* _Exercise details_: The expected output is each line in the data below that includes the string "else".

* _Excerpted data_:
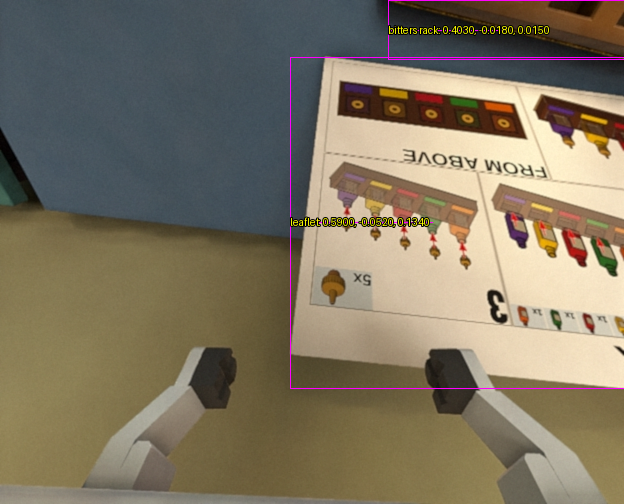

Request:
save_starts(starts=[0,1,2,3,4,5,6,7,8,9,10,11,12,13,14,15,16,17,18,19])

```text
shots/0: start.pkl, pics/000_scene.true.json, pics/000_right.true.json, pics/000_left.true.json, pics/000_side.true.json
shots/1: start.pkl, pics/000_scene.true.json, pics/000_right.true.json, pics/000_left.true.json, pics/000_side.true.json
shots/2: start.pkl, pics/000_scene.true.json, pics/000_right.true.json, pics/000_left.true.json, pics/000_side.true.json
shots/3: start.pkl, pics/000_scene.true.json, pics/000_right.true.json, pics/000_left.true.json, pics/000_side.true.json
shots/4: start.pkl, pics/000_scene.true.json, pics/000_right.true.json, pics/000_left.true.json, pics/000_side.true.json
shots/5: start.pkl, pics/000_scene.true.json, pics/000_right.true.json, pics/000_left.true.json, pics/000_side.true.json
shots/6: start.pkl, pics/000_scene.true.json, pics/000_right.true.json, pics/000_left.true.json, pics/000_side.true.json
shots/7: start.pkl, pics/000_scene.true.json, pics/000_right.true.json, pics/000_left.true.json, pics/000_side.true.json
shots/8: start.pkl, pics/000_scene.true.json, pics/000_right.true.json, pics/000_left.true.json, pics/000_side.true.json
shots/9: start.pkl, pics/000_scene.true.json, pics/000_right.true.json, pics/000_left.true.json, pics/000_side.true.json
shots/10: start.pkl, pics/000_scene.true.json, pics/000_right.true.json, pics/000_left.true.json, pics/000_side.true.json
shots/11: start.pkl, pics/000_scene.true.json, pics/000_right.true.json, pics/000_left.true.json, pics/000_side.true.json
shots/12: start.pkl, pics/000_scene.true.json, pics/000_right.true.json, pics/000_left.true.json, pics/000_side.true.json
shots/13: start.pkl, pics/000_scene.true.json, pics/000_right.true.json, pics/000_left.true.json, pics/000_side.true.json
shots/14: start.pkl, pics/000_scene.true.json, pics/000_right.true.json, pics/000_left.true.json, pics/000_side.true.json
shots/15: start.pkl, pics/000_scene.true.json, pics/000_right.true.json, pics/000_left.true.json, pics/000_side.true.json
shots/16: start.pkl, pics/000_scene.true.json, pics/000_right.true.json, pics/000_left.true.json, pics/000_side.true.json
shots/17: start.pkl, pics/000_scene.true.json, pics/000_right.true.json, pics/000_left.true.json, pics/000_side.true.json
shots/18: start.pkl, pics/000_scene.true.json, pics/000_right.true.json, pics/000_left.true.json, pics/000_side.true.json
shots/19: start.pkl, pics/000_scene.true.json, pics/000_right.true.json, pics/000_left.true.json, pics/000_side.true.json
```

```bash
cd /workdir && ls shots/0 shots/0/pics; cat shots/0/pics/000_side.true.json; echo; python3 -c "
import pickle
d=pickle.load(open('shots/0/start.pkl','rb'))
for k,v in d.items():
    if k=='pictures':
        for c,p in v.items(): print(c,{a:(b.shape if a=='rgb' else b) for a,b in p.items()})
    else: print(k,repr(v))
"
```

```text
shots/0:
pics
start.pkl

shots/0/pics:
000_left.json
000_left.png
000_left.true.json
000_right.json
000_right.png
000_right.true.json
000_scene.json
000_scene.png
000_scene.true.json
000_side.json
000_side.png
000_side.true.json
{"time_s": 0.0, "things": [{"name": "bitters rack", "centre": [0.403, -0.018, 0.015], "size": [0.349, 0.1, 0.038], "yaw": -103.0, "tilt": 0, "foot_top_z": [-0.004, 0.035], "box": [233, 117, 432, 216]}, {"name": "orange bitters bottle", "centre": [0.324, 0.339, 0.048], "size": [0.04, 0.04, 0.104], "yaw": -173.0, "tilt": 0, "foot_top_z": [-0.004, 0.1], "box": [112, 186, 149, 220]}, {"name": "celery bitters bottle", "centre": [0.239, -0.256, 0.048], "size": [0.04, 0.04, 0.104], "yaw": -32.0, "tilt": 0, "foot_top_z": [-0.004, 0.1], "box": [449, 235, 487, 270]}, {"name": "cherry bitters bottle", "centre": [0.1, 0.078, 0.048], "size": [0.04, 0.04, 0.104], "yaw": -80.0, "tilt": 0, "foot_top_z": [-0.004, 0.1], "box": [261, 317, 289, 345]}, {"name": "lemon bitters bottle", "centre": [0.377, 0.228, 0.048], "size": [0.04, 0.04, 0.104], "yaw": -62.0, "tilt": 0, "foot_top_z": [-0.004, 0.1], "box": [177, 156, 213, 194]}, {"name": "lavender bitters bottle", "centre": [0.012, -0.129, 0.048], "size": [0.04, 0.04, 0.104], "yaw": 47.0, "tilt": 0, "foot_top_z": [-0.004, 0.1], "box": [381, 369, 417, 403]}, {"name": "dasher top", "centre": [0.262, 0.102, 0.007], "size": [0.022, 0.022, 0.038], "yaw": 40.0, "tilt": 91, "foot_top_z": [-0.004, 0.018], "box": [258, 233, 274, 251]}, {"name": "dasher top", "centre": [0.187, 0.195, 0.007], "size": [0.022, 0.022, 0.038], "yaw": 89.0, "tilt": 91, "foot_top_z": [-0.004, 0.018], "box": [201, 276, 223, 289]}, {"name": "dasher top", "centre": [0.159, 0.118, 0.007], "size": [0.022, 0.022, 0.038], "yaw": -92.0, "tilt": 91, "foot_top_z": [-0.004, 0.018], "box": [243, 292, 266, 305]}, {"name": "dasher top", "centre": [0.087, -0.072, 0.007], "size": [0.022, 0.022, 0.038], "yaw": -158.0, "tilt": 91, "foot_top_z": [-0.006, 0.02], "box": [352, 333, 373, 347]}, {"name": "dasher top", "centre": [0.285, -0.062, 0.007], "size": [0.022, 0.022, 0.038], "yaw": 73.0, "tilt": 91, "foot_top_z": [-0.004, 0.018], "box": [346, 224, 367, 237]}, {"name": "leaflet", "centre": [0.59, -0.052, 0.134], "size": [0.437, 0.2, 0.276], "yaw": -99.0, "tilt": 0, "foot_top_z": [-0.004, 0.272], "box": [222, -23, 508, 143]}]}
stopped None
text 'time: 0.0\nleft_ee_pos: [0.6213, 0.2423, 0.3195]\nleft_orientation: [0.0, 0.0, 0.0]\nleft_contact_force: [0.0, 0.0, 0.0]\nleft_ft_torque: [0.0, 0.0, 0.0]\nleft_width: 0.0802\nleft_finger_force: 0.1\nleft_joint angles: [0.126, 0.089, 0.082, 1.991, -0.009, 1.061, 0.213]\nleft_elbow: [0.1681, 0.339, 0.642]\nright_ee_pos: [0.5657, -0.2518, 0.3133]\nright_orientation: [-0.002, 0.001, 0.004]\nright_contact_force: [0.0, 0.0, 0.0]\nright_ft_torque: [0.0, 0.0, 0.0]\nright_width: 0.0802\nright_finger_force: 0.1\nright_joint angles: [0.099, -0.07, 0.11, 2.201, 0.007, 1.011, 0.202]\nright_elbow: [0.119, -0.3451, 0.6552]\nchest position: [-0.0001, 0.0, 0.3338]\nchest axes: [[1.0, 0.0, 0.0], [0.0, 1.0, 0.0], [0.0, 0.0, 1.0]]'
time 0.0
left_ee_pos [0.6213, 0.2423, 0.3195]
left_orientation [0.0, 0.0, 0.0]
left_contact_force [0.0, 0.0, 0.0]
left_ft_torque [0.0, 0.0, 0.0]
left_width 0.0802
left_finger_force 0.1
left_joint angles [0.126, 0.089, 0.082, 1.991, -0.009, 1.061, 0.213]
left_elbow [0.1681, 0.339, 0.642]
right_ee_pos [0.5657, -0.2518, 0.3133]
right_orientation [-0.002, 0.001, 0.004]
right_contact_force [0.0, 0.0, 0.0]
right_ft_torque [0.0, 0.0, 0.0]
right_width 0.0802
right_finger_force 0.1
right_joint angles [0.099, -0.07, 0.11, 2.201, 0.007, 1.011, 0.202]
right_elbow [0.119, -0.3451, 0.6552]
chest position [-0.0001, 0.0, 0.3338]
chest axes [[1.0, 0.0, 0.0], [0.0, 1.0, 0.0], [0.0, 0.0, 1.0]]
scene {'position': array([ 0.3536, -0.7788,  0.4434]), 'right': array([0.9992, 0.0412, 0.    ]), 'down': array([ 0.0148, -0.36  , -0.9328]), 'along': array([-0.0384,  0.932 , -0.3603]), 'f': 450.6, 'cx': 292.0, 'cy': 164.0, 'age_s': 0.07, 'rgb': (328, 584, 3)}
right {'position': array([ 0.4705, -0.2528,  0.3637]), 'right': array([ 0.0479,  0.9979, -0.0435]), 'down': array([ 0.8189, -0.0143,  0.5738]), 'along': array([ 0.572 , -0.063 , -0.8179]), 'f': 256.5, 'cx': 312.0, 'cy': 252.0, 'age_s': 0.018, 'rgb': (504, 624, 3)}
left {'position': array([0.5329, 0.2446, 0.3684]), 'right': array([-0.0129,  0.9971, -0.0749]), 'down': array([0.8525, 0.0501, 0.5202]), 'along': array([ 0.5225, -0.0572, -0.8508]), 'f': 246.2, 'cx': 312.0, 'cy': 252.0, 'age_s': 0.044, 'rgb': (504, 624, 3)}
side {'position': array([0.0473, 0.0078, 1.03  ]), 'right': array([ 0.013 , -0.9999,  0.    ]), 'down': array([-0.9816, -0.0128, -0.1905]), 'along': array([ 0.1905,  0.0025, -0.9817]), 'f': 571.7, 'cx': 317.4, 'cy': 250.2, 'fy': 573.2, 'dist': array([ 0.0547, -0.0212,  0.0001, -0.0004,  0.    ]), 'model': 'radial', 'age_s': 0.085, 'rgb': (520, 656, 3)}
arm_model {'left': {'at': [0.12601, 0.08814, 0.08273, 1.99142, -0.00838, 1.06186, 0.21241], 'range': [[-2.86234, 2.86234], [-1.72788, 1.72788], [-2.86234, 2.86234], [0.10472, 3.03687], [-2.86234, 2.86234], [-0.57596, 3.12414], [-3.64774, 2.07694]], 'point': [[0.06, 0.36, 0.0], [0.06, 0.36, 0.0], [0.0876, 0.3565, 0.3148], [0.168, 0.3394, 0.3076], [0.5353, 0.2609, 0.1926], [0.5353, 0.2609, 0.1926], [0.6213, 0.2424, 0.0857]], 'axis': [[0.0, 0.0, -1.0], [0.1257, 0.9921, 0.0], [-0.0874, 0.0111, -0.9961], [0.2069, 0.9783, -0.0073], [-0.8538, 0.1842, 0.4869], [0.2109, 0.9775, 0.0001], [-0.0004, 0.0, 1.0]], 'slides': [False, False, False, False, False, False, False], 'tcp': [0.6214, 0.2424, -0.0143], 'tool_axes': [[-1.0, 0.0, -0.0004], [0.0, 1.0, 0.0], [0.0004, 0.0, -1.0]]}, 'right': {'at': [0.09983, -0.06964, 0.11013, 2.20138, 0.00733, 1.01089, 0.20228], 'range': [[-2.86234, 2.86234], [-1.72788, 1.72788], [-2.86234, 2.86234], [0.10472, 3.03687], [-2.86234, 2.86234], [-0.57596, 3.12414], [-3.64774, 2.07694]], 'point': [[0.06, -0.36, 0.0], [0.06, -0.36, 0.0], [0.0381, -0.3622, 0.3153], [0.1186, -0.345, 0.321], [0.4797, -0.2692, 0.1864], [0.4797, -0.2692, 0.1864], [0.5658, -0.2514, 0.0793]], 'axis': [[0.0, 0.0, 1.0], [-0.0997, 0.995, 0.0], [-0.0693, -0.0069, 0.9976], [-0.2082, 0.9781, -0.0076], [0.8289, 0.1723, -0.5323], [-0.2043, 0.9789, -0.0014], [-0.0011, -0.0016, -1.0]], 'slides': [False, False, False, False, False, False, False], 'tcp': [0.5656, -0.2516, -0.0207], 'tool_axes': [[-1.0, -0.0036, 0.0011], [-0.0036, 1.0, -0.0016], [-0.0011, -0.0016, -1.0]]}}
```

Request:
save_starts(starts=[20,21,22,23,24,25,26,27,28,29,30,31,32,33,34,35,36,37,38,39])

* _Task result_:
        for c,p in v.items(): print(c,{a:(b.shape if a=='rgb' else b) for a,b in p.items()})
    else: print(k,repr(v))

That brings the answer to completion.